Dans les révélations des deux chercheurs figure une autre grave erreur, puisqu’ils ont présenté leur texte à l’ANSA en disant qu’il était inédit. Le document en réalité a déjà été publié en 1964 et les historiens le connaissent bien. On le trouve dans la série « Foreign Relations of United States » (FRUS), à l’intérieur du deuxième volume relatif à l’année 1943, pag. 950.

Sur son blog, Andrea Tornielli, vaticaniste du quotidien italien « Il Giornale », rappelle que Casarrubea et Cereghino ne sont pas nouveaux dans ce type de « révélations ».
« En octobre 2008, écrit Andrea Tornielli, ils passèrent pour inédit un document pour l’utiliser contre Pie XII (toujours répercuté par l’ANSA) et furent obligés de s’excuser, comme on peut le lire sur le site vaticanfiles.splinder.com ».
Cette question a également été soulevée par le professeur d’histoire italien Matteo Luigi Napolitano, spécialisé dans les relations entre l’Etat et l’Eglise et l’histoire des traités et des politiques internationales à l’université d’Urbino, qui déclare, sur la page I segni dei tempi, que le document cité par Casarrubea et Cereghino est également connu dans sa version italienne, ayant été publié par Ennio Di Nolfo dans son livre « Vaticano e Stati Uniti: dalle carte di Myron Taylor » (Milan 1978, republié en 2003).

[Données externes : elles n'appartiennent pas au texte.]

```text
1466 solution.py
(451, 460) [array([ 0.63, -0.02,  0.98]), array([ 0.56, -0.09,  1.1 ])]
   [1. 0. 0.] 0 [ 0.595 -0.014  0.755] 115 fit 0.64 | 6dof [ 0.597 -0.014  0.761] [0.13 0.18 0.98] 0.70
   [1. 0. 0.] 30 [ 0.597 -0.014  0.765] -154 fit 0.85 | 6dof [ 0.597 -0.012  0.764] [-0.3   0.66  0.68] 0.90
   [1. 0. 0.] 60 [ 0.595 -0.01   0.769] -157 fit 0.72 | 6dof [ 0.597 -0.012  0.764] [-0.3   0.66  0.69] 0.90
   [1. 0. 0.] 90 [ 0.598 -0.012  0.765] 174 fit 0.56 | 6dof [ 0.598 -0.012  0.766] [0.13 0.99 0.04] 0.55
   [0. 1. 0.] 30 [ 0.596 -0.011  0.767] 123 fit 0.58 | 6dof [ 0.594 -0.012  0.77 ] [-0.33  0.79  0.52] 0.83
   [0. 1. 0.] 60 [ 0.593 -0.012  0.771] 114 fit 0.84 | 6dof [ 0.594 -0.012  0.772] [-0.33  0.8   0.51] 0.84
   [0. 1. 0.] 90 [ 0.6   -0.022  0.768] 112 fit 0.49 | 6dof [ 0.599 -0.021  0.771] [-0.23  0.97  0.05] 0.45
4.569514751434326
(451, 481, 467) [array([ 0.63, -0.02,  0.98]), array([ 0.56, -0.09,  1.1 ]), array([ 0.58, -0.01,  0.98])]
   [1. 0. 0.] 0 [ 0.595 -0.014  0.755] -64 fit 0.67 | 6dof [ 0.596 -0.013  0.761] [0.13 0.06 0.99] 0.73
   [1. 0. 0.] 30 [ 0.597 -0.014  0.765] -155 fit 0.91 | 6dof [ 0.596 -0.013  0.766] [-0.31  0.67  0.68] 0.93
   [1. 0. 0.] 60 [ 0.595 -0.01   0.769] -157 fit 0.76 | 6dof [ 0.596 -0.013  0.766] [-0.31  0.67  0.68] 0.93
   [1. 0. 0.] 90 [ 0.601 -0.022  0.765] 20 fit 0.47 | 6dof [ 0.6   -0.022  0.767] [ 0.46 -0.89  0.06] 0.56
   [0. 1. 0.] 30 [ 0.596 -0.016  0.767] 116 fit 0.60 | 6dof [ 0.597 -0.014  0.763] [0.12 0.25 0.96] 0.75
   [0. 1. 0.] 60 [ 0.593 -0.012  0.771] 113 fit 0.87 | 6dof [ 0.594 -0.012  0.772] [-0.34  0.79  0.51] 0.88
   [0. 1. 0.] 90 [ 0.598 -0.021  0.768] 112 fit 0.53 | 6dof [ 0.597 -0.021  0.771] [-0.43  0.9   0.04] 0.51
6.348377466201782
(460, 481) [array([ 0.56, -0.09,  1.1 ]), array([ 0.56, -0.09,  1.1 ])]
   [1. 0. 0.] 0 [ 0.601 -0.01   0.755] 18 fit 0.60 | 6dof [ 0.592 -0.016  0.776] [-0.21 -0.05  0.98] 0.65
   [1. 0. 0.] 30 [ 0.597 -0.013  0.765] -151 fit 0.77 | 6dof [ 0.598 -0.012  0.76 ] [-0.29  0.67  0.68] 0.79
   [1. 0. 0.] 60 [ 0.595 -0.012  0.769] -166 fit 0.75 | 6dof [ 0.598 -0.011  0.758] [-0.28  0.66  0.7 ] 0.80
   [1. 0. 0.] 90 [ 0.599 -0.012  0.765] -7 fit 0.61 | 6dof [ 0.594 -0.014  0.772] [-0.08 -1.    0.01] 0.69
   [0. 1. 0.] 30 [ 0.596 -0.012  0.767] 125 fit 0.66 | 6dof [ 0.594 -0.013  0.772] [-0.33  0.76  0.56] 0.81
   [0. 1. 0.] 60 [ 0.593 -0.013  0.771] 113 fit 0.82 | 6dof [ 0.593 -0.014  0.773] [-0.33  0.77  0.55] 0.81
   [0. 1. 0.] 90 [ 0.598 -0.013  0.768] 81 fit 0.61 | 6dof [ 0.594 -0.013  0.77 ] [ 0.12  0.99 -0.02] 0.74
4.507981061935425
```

Le document que les deux chercheurs qualifient d’ « inédit », rappelle-t-il, a été présenté et discuté dans les biographies et dans bon nombre d’essais sur Pie XII, « des livres que de toute évidence Casarrubea et Cereghino ne se sont pas donnés la peine de lire, continuant à faire passer pour « neuves » et « inédites » des choses que les historiens, les historiens sérieux, connaissent et dont ils discutent depuis des années ».